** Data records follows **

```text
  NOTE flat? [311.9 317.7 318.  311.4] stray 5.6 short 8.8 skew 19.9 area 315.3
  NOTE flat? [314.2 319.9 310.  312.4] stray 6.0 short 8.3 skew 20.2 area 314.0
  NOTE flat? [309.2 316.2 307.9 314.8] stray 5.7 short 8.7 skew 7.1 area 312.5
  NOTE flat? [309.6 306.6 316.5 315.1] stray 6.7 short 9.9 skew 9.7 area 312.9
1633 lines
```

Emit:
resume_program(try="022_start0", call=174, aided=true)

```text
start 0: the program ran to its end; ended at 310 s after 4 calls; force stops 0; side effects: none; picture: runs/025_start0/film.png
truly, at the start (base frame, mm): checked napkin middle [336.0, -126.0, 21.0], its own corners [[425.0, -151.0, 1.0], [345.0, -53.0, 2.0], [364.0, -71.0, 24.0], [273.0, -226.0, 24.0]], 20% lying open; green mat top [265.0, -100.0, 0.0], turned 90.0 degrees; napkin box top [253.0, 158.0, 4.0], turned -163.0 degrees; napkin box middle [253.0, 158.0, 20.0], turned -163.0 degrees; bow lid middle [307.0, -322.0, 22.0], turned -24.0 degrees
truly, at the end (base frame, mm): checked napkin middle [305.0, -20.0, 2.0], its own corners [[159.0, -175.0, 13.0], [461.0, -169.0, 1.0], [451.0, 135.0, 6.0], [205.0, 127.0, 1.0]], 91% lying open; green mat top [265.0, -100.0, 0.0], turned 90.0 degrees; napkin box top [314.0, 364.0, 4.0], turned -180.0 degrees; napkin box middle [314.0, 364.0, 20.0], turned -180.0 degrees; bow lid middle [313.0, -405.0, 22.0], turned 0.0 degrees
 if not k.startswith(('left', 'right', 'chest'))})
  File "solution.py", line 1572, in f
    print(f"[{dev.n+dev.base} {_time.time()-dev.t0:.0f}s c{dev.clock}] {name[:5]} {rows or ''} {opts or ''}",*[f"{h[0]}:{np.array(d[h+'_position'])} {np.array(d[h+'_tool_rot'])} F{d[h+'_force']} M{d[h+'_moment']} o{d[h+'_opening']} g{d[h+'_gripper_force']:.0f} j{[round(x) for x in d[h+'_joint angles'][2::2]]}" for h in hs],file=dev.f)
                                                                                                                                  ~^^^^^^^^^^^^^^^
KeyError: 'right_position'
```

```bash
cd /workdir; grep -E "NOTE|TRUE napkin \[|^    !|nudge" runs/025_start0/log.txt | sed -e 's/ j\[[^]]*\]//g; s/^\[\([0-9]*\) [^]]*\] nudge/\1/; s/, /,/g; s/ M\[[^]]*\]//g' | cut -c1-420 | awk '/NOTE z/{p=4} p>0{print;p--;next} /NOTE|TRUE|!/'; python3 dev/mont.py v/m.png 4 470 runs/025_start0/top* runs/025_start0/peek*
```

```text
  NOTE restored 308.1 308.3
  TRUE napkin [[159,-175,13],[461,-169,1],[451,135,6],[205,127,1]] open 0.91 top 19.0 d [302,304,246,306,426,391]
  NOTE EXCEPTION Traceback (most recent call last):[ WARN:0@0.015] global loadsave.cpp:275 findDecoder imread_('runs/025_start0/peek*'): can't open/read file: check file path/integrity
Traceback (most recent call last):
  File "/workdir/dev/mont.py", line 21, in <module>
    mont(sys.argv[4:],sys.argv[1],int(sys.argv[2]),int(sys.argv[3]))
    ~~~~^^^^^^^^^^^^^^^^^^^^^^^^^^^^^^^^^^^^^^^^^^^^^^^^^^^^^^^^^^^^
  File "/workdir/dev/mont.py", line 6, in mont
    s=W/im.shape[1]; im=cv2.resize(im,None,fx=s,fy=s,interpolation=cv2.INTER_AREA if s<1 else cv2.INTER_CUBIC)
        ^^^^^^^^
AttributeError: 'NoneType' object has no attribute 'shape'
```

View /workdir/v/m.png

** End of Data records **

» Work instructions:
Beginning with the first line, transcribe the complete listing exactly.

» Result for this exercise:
```text
  NOTE flat? [311.9 317.7 318.  311.4] stray 5.6 short 8.8 skew 19.9 area 315.3
  NOTE flat? [314.2 319.9 310.  312.4] stray 6.0 short 8.3 skew 20.2 area 314.0
  NOTE flat? [309.2 316.2 307.9 314.8] stray 5.7 short 8.7 skew 7.1 area 312.5
  NOTE flat? [309.6 306.6 316.5 315.1] stray 6.7 short 9.9 skew 9.7 area 312.9
1633 lines
```

Emit:
resume_program(try="022_start0", call=174, aided=true)

```text
start 0: the program ran to its end; ended at 310 s after 4 calls; force stops 0; side effects: none; picture: runs/025_start0/film.png
truly, at the start (base frame, mm): checked napkin middle [336.0, -126.0, 21.0], its own corners [[425.0, -151.0, 1.0], [345.0, -53.0, 2.0], [364.0, -71.0, 24.0], [273.0, -226.0, 24.0]], 20% lying open; green mat top [265.0, -100.0, 0.0], turned 90.0 degrees; napkin box top [253.0, 158.0, 4.0], turned -163.0 degrees; napkin box middle [253.0, 158.0, 20.0], turned -163.0 degrees; bow lid middle [307.0, -322.0, 22.0], turned -24.0 degrees
truly, at the end (base frame, mm): checked napkin middle [305.0, -20.0, 2.0], its own corners [[159.0, -175.0, 13.0], [461.0, -169.0, 1.0], [451.0, 135.0, 6.0], [205.0, 127.0, 1.0]], 91% lying open; green mat top [265.0, -100.0, 0.0], turned 90.0 degrees; napkin box top [314.0, 364.0, 4.0], turned -180.0 degrees; napkin box middle [314.0, 364.0, 20.0], turned -180.0 degrees; bow lid middle [313.0, -405.0, 22.0], turned 0.0 degrees
 if not k.startswith(('left', 'right', 'chest'))})
  File "solution.py", line 1572, in f
    print(f"[{dev.n+dev.base} {_time.time()-dev.t0:.0f}s c{dev.clock}] {name[:5]} {rows or ''} {opts or ''}",*[f"{h[0]}:{np.array(d[h+'_position'])} {np.array(d[h+'_tool_rot'])} F{d[h+'_force']} M{d[h+'_moment']} o{d[h+'_opening']} g{d[h+'_gripper_force']:.0f} j{[round(x) for x in d[h+'_joint angles'][2::2]]}" for h in hs],file=dev.f)
                                                                                                                                  ~^^^^^^^^^^^^^^^
KeyError: 'right_position'
```

```bash
cd /workdir; grep -E "NOTE|TRUE napkin \[|^    !|nudge" runs/025_start0/log.txt | sed -e 's/ j\[[^]]*\]//g; s/^\[\([0-9]*\) [^]]*\] nudge/\1/; s/, /,/g; s/ M\[[^]]*\]//g' | cut -c1-420 | awk '/NOTE z/{p=4} p>0{print;p--;next} /NOTE|TRUE|!/'; python3 dev/mont.py v/m.png 4 470 runs/025_start0/top* runs/025_start0/peek*
```

```text
  NOTE restored 308.1 308.3
  TRUE napkin [[159,-175,13],[461,-169,1],[451,135,6],[205,127,1]] open 0.91 top 19.0 d [302,304,246,306,426,391]
  NOTE EXCEPTION Traceback (most recent call last):[ WARN:0@0.015] global loadsave.cpp:275 findDecoder imread_('runs/025_start0/peek*'): can't open/read file: check file path/integrity
Traceback (most recent call last):
  File "/workdir/dev/mont.py", line 21, in <module>
    mont(sys.argv[4:],sys.argv[1],int(sys.argv[2]),int(sys.argv[3]))
    ~~~~^^^^^^^^^^^^^^^^^^^^^^^^^^^^^^^^^^^^^^^^^^^^^^^^^^^^^^^^^^^^
  File "/workdir/dev/mont.py", line 6, in mont
    s=W/im.shape[1]; im=cv2.resize(im,None,fx=s,fy=s,interpolation=cv2.INTER_AREA if s<1 else cv2.INTER_CUBIC)
        ^^^^^^^^
AttributeError: 'NoneType' object has no attribute 'shape'
```

View /workdir/v/m.png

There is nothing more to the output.